Bosch se sentía incómodo con Mora. Pero eso no era nuevo. Cuando habían trabajado juntos en el equipo de investigación, Harry nunca había tenido la sensación de que los asesinatos significaran demasiado para el detective de antivicio. No le hacían mella. Mora se limitaba a cumplir con sus horas, prestando su ayuda cuando era necesario. Sin lugar a dudas era bueno en su especialidad, pero no parecía importarle si detenían al Fabricante de Muñecas o no.
Mora tenía una forma extraña de mezclar la charla grosera con las menciones cristianas. Al principio Bosch había pensado que simplemente estaba siguiendo la estela de los renacidos que tan de moda estaban en el departamento años atrás, pero nunca estuvo seguro. Una vez vio que Mora se santiguaba y decía una oración silenciosa en una de las escenas del crimen del Fabricante de Muñecas. A causa de la desazón que Bosch sentía, había mantenido escaso contacto con Mora desde la muerte de Norman Church y la ruptura del equipo de investigación. Mora volvió a antivicio y a Bosch lo enviaron a Hollywood. Ocasionalmente se habían encontrado en los juzgados o en el Seven o el Red Wind. Pero incluso en los bares solían estar en grupos distintos y sentarse aparte, turnándose en enviar botellas adelante y atrás.

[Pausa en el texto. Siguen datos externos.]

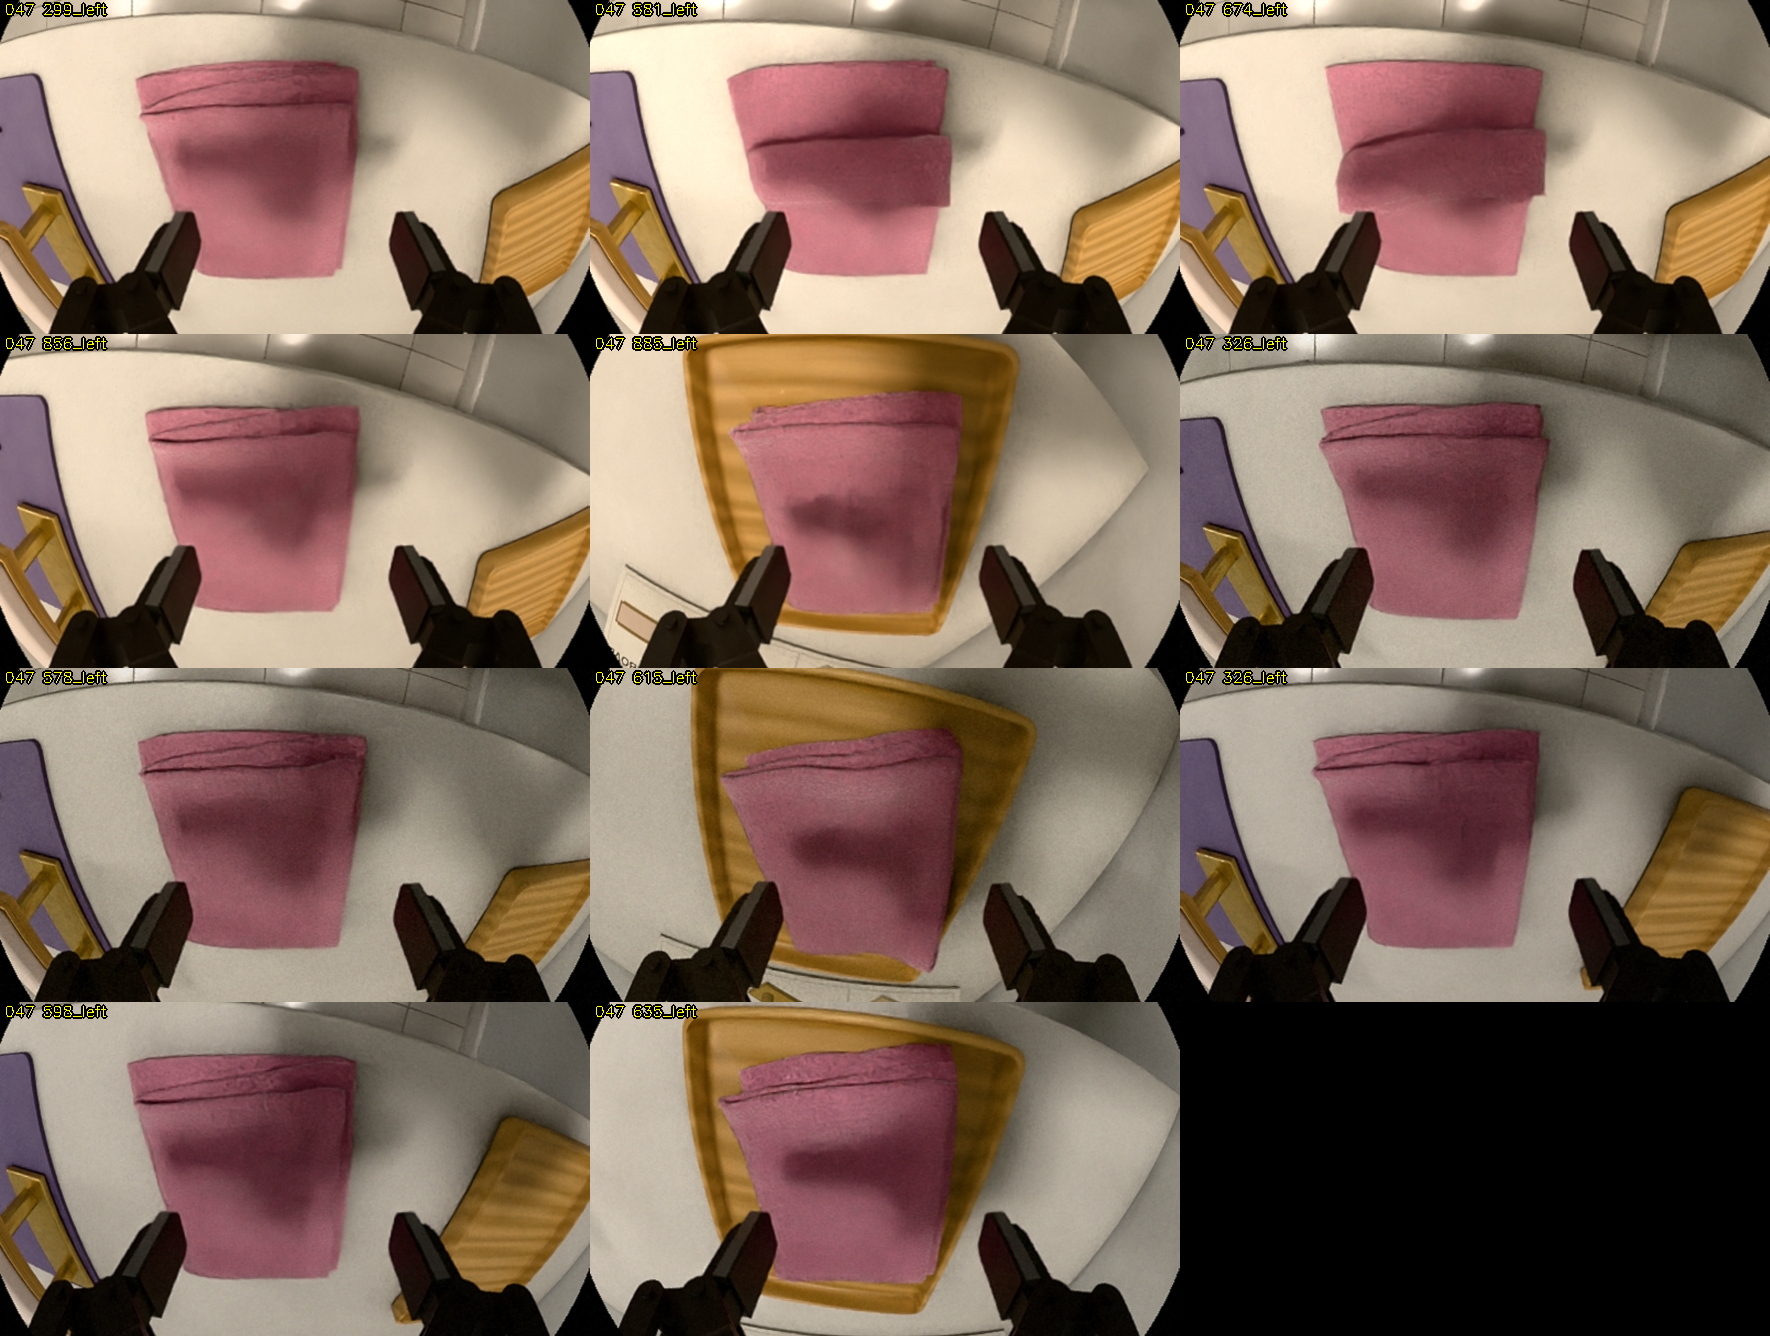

– Harry, definitivamente la chica estaba entre los vivos hasta hace dos años. Esta peli que te has encontrado, Historias de la cripta, la rodaron hace dos años. Eso significa que Church definitivamente no la mató… Probablemente lo hizo el que mandó la nota. No sé si es una noticia buena o mala.
– Yo tampoco.
Church tenía una coartada a prueba de bombas para el asesinato de Kaminski: estaba muerto. Si a eso se añadía la supuesta coartada que la cinta de vídeo de Wieczorek le proporcionaba para el undécimo asesinato… La sensación de paranoia de Bosch se estaba convirtiendo en pánico. Durante cuatro años no había tenido ninguna duda sobre quién lo había hecho.
– Bueno, ¿cómo está yendo el juicio? -preguntó Mora.
– No preguntes. ¿Puedo usar tu teléfono?
Bosch marcó el número de el busca de Edgar y a continuación el número de Mora. Después de colgar para esperar la llamada, no sabía qué más decir.
– El juicio es un juicio. ¿Sigues citado para testificar?
– Sí, para mañana. No sé qué quiere de mí. Ni siquiera estuve allí la noche que mataste a aquel cabrón.